Interview with Ionna Vautrin, creator of Le bestiaire
A graduate of the École de design Nantes Atlantique, Ionna Vautrin has successively worked for Camper in Spain, for George J. Sowden in Italy and for Ronan & Erwan Bouroullec in France since 2002. After receiving the Grand Prize in Creation from the city of Paris in 2011, Vautrin opened her own studio, and now collaborates with brands such as Foscarini, Moustache, Kvadrat, Christian Dior, Sancal, Super-ette, Lexon, Serralunga and more. Her work exists at the intersection of industry and poetry, and she makes everyday objects simple and obvious, but surprising. Her works are a gentle and generous presence, featuring organic and geometric shapes, a cheerful and colorful spirit, and an intuitive and functional usage.
Ionna's beloved costume collection, Le bestiaire, will be displayed at FIAF Gallery through April 2, 2016, as a part of TILT Kids Festival and Oui Design, two new programs breaking boundaries within the fields of art and design.
Dorothée Charles (D.C.): What had you been doing before you opened your studio in 2011?
Ionna Vautrin (I.V.): I graduated as an industrial designer in 2002. I wanted to experiment as much as possible in order to discover all the different facets of the discipline. So I designed shoes for Camper in Spain, home appliances for George J. Sowden in Milan, perfume bottles for centdegrés, and furniture for the designers Ronan & Erwan Bouroullec in Paris. At the same time, I conceived some personal projects, including porcelain objects for Industreal, a young Italian company.
In 2011, I finally decided to open my own studio. It was just after I won the Grand Prix de la Création de la Ville de Paris (Grand Prize for Creation of the City of Paris) for the Binic light I designed for Foscarini.
D.C.: The Binic light has been a huge success. How did you come to work on this project?
I.V.: I was contacted by Foscarini in 2009. They ask me to consider making a small, affordable light that sparked a "coup de coeur." The Binic drawing immediately caught their attention among various proposals. It is made in a nautical style which draws inspiration specifically from the “manches à air” (windsocks) on the decks of boats. A year later, this small light that looks like a lighthouse flooded the market! It immediately was met with great enthusiasm by the public and the press. This project was a turning point in my young career. After that, publishers, editors, and companies asked me to work on different projects for them.

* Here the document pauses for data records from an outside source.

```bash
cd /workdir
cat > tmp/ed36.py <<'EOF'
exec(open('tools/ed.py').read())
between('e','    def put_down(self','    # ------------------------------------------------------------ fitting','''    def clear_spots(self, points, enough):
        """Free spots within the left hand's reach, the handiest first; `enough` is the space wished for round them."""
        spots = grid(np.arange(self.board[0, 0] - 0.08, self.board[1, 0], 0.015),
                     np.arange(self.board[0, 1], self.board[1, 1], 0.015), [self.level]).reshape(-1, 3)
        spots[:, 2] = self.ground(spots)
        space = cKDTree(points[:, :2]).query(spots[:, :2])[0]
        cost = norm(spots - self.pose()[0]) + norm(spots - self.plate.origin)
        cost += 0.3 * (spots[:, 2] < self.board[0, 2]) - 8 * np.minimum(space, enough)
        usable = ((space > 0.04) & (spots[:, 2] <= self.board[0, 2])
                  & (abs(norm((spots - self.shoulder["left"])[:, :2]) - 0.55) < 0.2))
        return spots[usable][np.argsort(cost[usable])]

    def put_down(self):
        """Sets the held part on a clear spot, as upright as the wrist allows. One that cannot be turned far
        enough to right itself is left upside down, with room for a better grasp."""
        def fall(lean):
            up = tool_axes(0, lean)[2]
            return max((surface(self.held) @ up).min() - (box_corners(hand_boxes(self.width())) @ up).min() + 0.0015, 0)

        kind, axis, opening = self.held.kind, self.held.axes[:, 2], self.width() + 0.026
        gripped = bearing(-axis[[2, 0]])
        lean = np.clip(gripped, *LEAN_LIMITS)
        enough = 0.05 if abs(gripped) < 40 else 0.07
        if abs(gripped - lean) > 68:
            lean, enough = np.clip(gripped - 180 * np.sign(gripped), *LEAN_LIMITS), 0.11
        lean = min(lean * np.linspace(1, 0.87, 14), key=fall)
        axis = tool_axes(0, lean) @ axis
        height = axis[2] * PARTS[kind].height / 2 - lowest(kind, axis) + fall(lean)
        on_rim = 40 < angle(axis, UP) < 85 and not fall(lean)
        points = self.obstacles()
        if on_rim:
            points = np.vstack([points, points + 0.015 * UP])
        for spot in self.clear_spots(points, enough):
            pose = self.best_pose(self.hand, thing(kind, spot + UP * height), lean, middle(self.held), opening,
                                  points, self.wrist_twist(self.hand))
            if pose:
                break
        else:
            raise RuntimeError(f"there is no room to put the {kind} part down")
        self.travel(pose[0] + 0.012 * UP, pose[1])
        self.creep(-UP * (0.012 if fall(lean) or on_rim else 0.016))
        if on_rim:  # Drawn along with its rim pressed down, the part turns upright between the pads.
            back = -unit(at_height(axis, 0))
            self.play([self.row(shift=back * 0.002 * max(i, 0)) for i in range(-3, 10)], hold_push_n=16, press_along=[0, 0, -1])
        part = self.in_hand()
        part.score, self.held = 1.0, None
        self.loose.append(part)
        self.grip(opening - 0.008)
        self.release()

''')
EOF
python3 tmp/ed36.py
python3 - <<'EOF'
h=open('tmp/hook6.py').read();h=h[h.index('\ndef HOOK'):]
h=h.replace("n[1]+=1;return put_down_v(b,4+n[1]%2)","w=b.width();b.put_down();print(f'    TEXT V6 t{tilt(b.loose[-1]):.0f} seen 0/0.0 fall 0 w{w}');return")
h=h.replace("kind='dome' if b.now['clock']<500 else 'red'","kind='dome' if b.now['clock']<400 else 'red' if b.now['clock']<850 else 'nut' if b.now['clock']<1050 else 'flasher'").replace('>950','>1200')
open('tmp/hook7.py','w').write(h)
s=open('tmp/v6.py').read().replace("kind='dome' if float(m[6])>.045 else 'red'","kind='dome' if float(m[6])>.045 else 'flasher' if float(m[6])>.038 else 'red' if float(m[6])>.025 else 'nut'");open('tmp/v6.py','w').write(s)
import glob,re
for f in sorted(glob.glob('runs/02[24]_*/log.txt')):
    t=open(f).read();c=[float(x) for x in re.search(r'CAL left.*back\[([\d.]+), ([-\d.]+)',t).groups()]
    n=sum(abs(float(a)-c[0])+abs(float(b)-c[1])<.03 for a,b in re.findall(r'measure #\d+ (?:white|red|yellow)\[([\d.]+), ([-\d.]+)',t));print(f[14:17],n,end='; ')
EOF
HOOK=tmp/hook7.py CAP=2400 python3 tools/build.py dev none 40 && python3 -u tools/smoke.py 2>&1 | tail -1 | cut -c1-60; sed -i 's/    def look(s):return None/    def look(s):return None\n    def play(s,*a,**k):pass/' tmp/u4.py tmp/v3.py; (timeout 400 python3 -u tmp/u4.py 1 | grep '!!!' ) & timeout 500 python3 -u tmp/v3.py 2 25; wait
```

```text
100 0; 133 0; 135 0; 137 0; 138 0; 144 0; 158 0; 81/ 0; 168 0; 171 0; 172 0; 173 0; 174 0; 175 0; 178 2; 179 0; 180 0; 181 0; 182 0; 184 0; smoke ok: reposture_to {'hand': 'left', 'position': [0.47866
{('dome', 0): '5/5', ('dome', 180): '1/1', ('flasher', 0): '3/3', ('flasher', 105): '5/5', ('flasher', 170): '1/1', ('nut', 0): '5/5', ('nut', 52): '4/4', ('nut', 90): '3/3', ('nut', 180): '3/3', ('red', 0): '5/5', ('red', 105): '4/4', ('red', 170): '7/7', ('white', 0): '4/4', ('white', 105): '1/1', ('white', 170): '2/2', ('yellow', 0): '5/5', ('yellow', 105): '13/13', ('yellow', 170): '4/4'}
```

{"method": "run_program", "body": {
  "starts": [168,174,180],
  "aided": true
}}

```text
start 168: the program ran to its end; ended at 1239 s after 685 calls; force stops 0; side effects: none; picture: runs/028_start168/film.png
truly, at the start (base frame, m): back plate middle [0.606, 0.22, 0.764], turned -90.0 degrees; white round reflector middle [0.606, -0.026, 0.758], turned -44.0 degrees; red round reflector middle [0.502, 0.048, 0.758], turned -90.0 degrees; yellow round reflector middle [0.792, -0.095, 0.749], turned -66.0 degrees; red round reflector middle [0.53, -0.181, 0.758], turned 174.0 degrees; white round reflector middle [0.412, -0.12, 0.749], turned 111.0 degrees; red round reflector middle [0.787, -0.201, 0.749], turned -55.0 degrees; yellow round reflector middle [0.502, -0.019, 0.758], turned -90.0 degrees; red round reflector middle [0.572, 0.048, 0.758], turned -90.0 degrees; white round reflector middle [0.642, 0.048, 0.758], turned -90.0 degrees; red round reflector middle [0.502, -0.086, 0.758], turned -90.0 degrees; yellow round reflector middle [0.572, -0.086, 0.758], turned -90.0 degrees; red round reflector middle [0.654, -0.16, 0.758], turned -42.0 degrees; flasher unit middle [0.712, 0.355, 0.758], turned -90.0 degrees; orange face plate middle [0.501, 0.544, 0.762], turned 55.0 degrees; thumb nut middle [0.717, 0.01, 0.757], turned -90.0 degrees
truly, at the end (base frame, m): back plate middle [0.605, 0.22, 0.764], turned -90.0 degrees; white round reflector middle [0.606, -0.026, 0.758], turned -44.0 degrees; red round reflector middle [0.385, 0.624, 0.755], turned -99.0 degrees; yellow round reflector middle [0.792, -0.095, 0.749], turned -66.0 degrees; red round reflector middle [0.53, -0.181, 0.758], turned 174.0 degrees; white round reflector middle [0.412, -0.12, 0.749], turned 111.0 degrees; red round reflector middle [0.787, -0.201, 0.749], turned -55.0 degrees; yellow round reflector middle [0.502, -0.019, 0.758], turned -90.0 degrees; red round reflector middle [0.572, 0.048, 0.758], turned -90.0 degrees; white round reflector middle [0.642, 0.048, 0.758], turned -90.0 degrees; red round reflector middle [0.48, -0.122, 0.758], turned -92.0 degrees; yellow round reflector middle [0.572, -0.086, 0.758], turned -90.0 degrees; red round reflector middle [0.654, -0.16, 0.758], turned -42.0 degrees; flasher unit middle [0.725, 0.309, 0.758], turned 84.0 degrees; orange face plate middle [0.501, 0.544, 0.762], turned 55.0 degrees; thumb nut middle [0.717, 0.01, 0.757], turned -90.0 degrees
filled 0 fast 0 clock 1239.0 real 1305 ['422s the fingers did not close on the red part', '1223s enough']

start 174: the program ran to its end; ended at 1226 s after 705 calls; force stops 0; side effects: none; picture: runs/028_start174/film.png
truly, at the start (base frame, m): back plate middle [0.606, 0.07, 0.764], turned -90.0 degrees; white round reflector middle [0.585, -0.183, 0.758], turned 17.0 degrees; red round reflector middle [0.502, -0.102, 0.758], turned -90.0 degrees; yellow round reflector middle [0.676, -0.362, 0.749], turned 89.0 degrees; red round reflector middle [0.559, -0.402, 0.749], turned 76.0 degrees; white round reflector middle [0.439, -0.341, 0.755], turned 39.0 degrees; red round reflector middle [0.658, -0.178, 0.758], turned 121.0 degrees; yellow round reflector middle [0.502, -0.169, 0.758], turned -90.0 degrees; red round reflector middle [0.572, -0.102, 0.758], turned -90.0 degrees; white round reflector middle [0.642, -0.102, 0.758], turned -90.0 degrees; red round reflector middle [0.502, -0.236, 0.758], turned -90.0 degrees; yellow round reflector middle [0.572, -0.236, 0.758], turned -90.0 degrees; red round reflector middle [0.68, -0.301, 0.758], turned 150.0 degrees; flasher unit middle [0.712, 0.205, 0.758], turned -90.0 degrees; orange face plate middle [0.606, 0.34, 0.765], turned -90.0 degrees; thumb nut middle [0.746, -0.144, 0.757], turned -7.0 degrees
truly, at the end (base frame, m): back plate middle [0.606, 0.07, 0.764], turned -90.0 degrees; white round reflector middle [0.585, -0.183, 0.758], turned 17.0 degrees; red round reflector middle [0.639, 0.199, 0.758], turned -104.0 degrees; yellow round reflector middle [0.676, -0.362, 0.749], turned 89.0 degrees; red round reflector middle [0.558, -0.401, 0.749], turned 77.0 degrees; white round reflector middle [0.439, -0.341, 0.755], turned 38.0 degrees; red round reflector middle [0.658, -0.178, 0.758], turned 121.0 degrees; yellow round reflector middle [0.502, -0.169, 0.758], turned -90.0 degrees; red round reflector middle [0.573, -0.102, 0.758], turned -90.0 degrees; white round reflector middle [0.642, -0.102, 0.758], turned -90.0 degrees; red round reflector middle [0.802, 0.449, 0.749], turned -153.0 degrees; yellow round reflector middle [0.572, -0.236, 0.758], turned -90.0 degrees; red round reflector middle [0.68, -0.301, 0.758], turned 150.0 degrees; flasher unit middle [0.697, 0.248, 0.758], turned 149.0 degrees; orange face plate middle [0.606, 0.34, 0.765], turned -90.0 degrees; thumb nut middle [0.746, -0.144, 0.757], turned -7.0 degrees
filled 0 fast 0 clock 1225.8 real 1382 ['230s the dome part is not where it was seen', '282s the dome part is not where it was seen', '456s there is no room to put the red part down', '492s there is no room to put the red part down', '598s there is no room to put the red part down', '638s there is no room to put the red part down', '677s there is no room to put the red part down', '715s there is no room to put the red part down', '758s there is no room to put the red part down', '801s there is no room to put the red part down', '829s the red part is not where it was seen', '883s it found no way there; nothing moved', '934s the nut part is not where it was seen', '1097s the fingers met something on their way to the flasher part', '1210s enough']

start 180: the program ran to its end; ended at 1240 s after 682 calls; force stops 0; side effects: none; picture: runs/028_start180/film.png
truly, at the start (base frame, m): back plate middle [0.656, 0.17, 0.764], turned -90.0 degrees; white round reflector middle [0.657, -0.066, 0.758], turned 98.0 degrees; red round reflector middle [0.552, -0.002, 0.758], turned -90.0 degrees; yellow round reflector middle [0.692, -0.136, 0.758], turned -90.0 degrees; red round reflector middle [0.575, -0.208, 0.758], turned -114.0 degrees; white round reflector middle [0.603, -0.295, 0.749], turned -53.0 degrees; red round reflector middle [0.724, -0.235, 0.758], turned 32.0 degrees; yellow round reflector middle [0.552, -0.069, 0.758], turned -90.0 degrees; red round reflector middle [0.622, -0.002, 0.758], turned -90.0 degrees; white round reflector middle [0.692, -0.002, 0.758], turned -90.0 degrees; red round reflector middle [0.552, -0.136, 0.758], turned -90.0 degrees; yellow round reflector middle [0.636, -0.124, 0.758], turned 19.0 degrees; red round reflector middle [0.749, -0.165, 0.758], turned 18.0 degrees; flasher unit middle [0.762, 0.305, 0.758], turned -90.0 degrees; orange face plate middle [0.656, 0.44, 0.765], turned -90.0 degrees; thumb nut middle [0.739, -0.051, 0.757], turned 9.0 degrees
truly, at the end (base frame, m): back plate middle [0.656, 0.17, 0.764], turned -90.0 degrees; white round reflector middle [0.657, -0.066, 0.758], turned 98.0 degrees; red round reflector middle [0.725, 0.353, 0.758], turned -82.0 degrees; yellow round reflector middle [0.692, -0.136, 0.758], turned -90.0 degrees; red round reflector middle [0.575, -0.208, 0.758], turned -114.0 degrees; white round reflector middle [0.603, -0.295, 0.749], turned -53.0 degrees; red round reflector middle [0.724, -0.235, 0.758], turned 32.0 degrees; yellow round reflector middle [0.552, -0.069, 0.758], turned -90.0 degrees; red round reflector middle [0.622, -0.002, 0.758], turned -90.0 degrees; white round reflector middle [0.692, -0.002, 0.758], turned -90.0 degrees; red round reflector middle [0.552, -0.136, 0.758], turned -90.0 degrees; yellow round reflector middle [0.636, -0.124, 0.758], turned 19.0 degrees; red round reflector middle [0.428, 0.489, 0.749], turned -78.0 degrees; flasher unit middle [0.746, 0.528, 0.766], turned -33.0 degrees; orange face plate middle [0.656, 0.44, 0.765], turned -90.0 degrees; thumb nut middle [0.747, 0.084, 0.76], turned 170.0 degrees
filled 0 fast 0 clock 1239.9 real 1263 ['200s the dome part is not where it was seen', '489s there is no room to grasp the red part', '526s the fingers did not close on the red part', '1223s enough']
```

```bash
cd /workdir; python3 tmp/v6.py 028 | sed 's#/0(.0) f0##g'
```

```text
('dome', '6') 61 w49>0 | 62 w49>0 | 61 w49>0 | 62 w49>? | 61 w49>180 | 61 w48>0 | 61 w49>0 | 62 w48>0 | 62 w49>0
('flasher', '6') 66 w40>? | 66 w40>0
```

D.C.: How would you describe your work?
I.V.: It is always difficult to talk about one’s own work...I would say it is an encounter between poetry and industry. I try to design everyday objects in a way that is simple and obvious, yet surprising. I conceive them in a playful and colorful spirit, as a warm and familiar presence through both geometric and organic forms, and intuitive and functional uses.
D.C.: In 2015, the Biennale de St. Etienne invited you to create a project for children. How did you conceive Le bestiaire?
I.V.: First, I imagined a fun and accessible exhibition for the general public. I quickly came up with the idea of a collection of costumes linked by the theme of “animals”, in which each piece is designed by a different designer.
The animal world is fascinating for children and adults alike. Each costume is at the crossroads of graphic design, fashion design and the object itself. All the ingredients are there to develop a rich and entertaining exhibition for the public and the designers!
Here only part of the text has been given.